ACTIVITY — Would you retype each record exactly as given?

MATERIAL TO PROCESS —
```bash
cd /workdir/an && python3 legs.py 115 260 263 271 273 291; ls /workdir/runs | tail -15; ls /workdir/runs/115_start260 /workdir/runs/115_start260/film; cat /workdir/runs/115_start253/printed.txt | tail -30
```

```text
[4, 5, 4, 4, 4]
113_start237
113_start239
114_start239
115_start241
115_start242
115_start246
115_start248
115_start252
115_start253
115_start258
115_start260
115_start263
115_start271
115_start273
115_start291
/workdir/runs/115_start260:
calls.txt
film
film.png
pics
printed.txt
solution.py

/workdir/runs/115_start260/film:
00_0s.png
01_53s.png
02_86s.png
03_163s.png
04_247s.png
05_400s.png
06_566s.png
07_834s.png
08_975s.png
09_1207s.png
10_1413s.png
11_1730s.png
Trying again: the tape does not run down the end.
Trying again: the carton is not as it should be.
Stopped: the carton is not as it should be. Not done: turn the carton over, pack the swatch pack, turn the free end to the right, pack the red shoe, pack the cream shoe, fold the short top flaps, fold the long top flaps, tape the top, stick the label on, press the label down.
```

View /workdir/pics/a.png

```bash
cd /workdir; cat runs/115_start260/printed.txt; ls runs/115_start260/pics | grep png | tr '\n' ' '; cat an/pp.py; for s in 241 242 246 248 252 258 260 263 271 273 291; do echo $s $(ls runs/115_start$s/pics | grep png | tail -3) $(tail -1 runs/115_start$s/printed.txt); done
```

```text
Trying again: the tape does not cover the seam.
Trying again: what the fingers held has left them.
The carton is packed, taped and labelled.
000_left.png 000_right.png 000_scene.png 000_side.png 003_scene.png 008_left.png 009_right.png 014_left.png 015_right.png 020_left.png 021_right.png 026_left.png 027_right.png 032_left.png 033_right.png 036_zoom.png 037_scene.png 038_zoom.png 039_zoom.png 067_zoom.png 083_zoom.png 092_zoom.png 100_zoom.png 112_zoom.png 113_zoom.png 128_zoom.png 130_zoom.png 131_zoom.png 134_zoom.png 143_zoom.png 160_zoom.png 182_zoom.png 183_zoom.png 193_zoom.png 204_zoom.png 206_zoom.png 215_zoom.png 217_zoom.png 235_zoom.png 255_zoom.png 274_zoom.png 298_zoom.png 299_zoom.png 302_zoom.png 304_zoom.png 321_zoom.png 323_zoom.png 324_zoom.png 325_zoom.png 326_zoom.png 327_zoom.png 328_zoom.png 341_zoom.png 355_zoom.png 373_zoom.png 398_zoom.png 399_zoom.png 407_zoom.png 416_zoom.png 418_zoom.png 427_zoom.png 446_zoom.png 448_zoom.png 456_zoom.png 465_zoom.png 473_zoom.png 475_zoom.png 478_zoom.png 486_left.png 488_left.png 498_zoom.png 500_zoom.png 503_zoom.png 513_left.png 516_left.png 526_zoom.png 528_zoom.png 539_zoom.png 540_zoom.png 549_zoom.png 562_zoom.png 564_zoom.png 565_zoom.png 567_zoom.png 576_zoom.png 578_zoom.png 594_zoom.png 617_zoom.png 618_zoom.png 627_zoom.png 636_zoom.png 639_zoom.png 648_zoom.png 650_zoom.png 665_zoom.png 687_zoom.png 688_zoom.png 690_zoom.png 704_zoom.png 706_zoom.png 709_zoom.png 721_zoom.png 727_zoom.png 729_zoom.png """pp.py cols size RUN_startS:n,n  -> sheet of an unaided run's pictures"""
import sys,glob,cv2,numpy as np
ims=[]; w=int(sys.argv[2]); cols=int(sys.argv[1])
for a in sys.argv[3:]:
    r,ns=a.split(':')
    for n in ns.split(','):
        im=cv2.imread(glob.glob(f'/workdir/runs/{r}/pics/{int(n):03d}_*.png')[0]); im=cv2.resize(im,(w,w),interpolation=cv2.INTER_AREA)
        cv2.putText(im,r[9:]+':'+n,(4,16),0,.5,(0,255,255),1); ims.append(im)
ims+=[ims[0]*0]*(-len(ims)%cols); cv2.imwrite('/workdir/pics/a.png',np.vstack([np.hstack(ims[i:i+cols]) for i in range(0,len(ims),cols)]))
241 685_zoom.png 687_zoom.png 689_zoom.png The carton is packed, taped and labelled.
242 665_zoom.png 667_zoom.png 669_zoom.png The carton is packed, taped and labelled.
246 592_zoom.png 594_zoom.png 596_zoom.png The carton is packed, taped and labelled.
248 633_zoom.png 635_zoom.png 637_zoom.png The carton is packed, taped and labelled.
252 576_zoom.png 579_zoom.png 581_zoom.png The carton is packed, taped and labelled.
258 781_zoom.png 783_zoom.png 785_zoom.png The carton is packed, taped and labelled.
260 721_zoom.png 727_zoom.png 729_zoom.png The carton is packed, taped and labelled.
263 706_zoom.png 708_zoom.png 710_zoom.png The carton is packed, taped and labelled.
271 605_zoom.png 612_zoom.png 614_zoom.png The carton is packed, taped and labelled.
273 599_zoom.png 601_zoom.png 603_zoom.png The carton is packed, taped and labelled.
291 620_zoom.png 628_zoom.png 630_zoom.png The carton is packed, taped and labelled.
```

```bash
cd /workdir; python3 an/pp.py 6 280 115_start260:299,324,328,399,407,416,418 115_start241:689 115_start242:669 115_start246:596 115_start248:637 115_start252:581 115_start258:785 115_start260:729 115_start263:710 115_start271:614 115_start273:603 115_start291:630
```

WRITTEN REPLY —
```bash
cd /workdir/an && python3 legs.py 115 260 263 271 273 291; ls /workdir/runs | tail -15; ls /workdir/runs/115_start260 /workdir/runs/115_start260/film; cat /workdir/runs/115_start253/printed.txt | tail -30
```

```text
[4, 5, 4, 4, 4]
113_start237
113_start239
114_start239
115_start241
115_start242
115_start246
115_start248
115_start252
115_start253
115_start258
115_start260
115_start263
115_start271
115_start273
115_start291
/workdir/runs/115_start260:
calls.txt
film
film.png
pics
printed.txt
solution.py

/workdir/runs/115_start260/film:
00_0s.png
01_53s.png
02_86s.png
03_163s.png
04_247s.png
05_400s.png
06_566s.png
07_834s.png
08_975s.png
09_1207s.png
10_1413s.png
11_1730s.png
Trying again: the tape does not run down the end.
Trying again: the carton is not as it should be.
Stopped: the carton is not as it should be. Not done: turn the carton over, pack the swatch pack, turn the free end to the right, pack the red shoe, pack the cream shoe, fold the short top flaps, fold the long top flaps, tape the top, stick the label on, press the label down.
```

View /workdir/pics/a.png

```bash
cd /workdir; cat runs/115_start260/printed.txt; ls runs/115_start260/pics | grep png | tr '\n' ' '; cat an/pp.py; for s in 241 242 246 248 252 258 260 263 271 273 291; do echo $s $(ls runs/115_start$s/pics | grep png | tail -3) $(tail -1 runs/115_start$s/printed.txt); done
```

```text
Trying again: the tape does not cover the seam.
Trying again: what the fingers held has left them.
The carton is packed, taped and labelled.
000_left.png 000_right.png 000_scene.png 000_side.png 003_scene.png 008_left.png 009_right.png 014_left.png 015_right.png 020_left.png 021_right.png 026_left.png 027_right.png 032_left.png 033_right.png 036_zoom.png 037_scene.png 038_zoom.png 039_zoom.png 067_zoom.png 083_zoom.png 092_zoom.png 100_zoom.png 112_zoom.png 113_zoom.png 128_zoom.png 130_zoom.png 131_zoom.png 134_zoom.png 143_zoom.png 160_zoom.png 182_zoom.png 183_zoom.png 193_zoom.png 204_zoom.png 206_zoom.png 215_zoom.png 217_zoom.png 235_zoom.png 255_zoom.png 274_zoom.png 298_zoom.png 299_zoom.png 302_zoom.png 304_zoom.png 321_zoom.png 323_zoom.png 324_zoom.png 325_zoom.png 326_zoom.png 327_zoom.png 328_zoom.png 341_zoom.png 355_zoom.png 373_zoom.png 398_zoom.png 399_zoom.png 407_zoom.png 416_zoom.png 418_zoom.png 427_zoom.png 446_zoom.png 448_zoom.png 456_zoom.png 465_zoom.png 473_zoom.png 475_zoom.png 478_zoom.png 486_left.png 488_left.png 498_zoom.png 500_zoom.png 503_zoom.png 513_left.png 516_left.png 526_zoom.png 528_zoom.png 539_zoom.png 540_zoom.png 549_zoom.png 562_zoom.png 564_zoom.png 565_zoom.png 567_zoom.png 576_zoom.png 578_zoom.png 594_zoom.png 617_zoom.png 618_zoom.png 627_zoom.png 636_zoom.png 639_zoom.png 648_zoom.png 650_zoom.png 665_zoom.png 687_zoom.png 688_zoom.png 690_zoom.png 704_zoom.png 706_zoom.png 709_zoom.png 721_zoom.png 727_zoom.png 729_zoom.png """pp.py cols size RUN_startS:n,n  -> sheet of an unaided run's pictures"""
import sys,glob,cv2,numpy as np
ims=[]; w=int(sys.argv[2]); cols=int(sys.argv[1])
for a in sys.argv[3:]:
    r,ns=a.split(':')
    for n in ns.split(','):
        im=cv2.imread(glob.glob(f'/workdir/runs/{r}/pics/{int(n):03d}_*.png')[0]); im=cv2.resize(im,(w,w),interpolation=cv2.INTER_AREA)
        cv2.putText(im,r[9:]+':'+n,(4,16),0,.5,(0,255,255),1); ims.append(im)
ims+=[ims[0]*0]*(-len(ims)%cols); cv2.imwrite('/workdir/pics/a.png',np.vstack([np.hstack(ims[i:i+cols]) for i in range(0,len(ims),cols)]))
241 685_zoom.png 687_zoom.png 689_zoom.png The carton is packed, taped and labelled.
242 665_zoom.png 667_zoom.png 669_zoom.png The carton is packed, taped and labelled.
246 592_zoom.png 594_zoom.png 596_zoom.png The carton is packed, taped and labelled.
248 633_zoom.png 635_zoom.png 637_zoom.png The carton is packed, taped and labelled.
252 576_zoom.png 579_zoom.png 581_zoom.png The carton is packed, taped and labelled.
258 781_zoom.png 783_zoom.png 785_zoom.png The carton is packed, taped and labelled.
260 721_zoom.png 727_zoom.png 729_zoom.png The carton is packed, taped and labelled.
263 706_zoom.png 708_zoom.png 710_zoom.png The carton is packed, taped and labelled.
271 605_zoom.png 612_zoom.png 614_zoom.png The carton is packed, taped and labelled.
273 599_zoom.png 601_zoom.png 603_zoom.png The carton is packed, taped and labelled.
291 620_zoom.png 628_zoom.png 630_zoom.png The carton is packed, taped and labelled.
```

```bash
cd /workdir; python3 an/pp.py 6 280 115_start260:299,324,328,399,407,416,418 115_start241:689 115_start242:669 115_start246:596 115_start248:637 115_start252:581 115_start258:785 115_start260:729 115_start263:710 115_start271:614 115_start273:603 115_start291:630
```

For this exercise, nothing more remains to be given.